FL’iction – si proche du mensonge – a toujours été une entreprise suspecte, notamment pour ceux qui l’entreprennent : des récits-cadres élaborés du XVIIIe siècle (tous ces textes trouvés et romans épistolaires) aux expéditions de recherche des réalistes victoriens au virage autobiographique du présent, les auteurs ont longtemps trouvé des moyens d’éviter d’avoir l’air d’inventer des choses, ou ce que Rachel Cusk appelait autrefois l’entreprise « fausse et embarrassante » consistant à « inventer John et Jane et à les faire faire des choses ensemble ».
L’écrivaine américaine Kathryn Scanlan a des solutions de contournement particulièrement astucieuses dans sa manche. Un de ses précédents livres, 9 août – Brouillard (2019), comprenait des phrases détournées du journal d’un étranger. Son nouveau livre, Coup de pied au loquetest une sorte de mémoire fantôme tirée de conversations avec Sonia, une dresseuse de chevaux du Midwest, prenant la forme de quelques dizaines de réflexions et de vignettes allant de trois pages à seulement 15 mots, alors qu’elle revient sur sa vie et travailler de l’enfance jusqu’à l’âge mûr.
Il s’ouvre sur une réminiscence de huit vers où l’on apprend que Sonia est née en 1962 avec une hanche disloquée, un revers surmonté au cours du paragraphe (« J’ai fini par marcher »), faisant tranquillement résonner la tonique d’un livre dans lequel le traumatisme ne doit jamais devenir définitif.

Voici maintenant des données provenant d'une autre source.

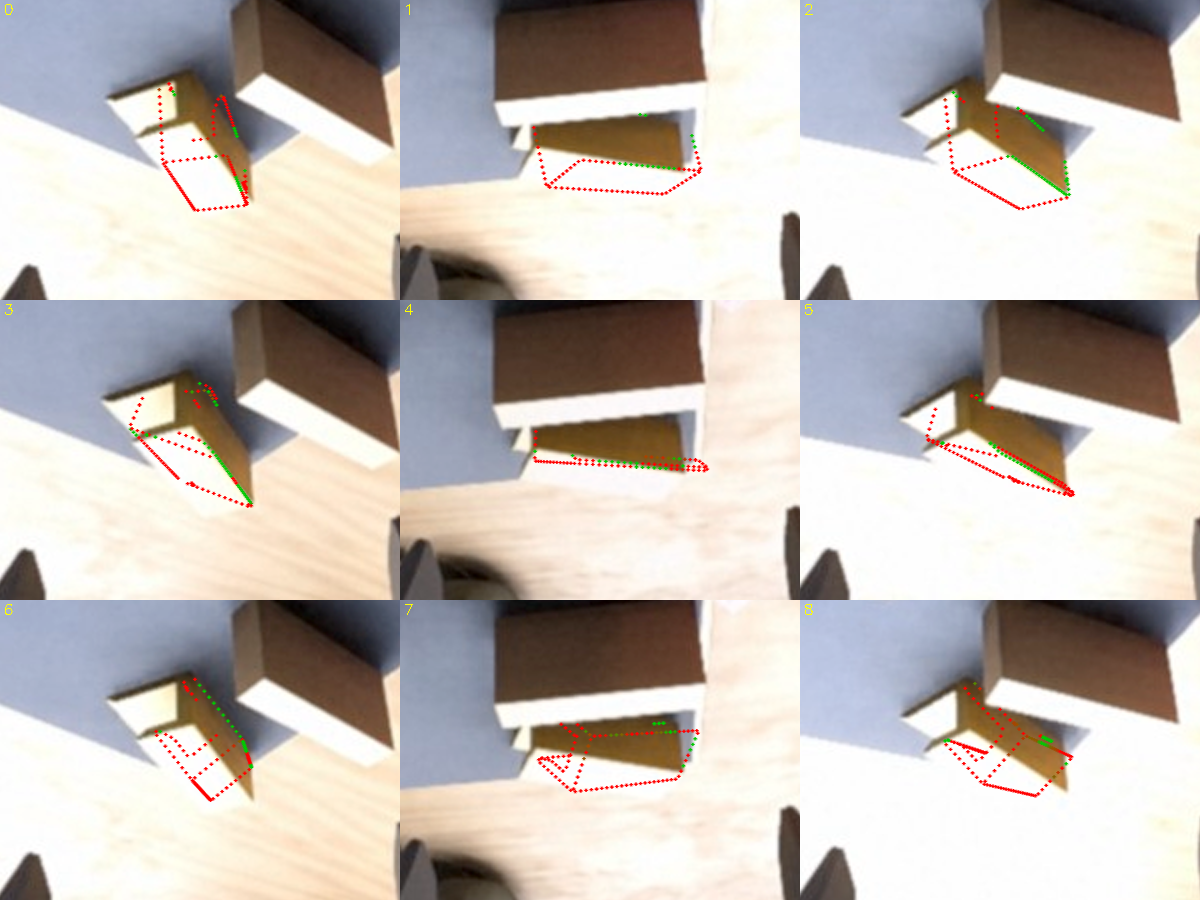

Se débrouillant seule dans un quartier pauvre alors que ses parents largement absents de la scène lui font un loyer, elle veut être jockey dès son plus jeune âge, apprenant à monter le week-end sur un cheval loué à l’heure : « Une fois, le jour de mon anniversaire, j’ai loué lui pendant cinq heures d’affilée.
À l’adolescence, elle passe ses étés à travailler dans des écuries en échange d’un logement, à apprendre « l’alimentation et le conditionnement, l’entraînement par intervalles, l’élevage sélectif, l’élevage en ligne et le soin des sabots, l’anatomie ». Le lecteur apprend aussi : par exemple, comment les poumons d’un cheval de course sont susceptibles de se remplir de sang sur la piste, et comment empêcher que cela se produise sans tomber sous le coup d’un contrôle antidopage. Ou avec quelle facilité les sabots se brisent : « Au galop, un cheval passe beaucoup de temps suspendu dans les airs… Quand un pied atterrit, il y a mille livres de pression maintenues par cette jambe fine, ce petit sabot de la taille d’un cendrier à main. .”
Sonia, une fille dans un monde d’hommes, nous dit qu’elle est « surnommée la gamine Coca-Cola, parce que tout le monde voulait m’offrir un verre, me saouler, mais je demandais plutôt un soda ». Elle a 17 ans lorsqu’un jockey fait irruption dans sa caravane et la viole sous la menace d’une arme ; elle ne dit rien parce qu’elle ne veut pas risquer de perdre la carrière qu’elle veut. « Le gars s’est dégrisé, je le connaissais, je le voyais tous les jours, je savais exactement qui c’était, c’était mauvais, mais de toute façon, j’ai survécu. Je me suis coupé les cheveux très courts après ça.
C’est loin d’être le dernier accès de violence du livre, mais de toutes sortes de façons Coup de pied au loquet refuse de suivre les chemins auxquels on pourrait s’attendre. Les noms flottent à travers le texte sans glose, ajoutant à un sentiment grisant qu’il s’agit de vraies personnes, pas de personnages. Bien qu’il y ait beaucoup de tendresse alors que le livre suit les hauts et les bas de la carrière ultérieure de Sonia, y compris un tournant tardif à gauche dans le travail en prison, la dureté globale de la narration – nerveuse, terre à terre, ni désinvolte ni larmoyante – échoue rarement à secouer le lecteur. Lorsqu’un accident laisse une jeune mariée paralysée, elle déclare : « Le mari l’a larguée, bien sûr. Il l’a larguée tout de suite.
Scanlan a été saluée aux États-Unis par l’écrivain expérimental Lydia Davis et ses techniques ressemblent aux propres stratégies de Davis pour éviter l’invention en utilisant du texte trouvé. Mais dans son impact émotionnel, son minimalisme astucieusement naïf rappelle surtout Lucia Berlin, une autre grande écrivaine des femmes et du travail. Vous pourriez objecter que le manque d’artifice entraîne une perte de forme narrative – mais si nous en voulons plus, nous nous demandons également ce que nous pourrions vouloir de plus d’un livre si plein de vie.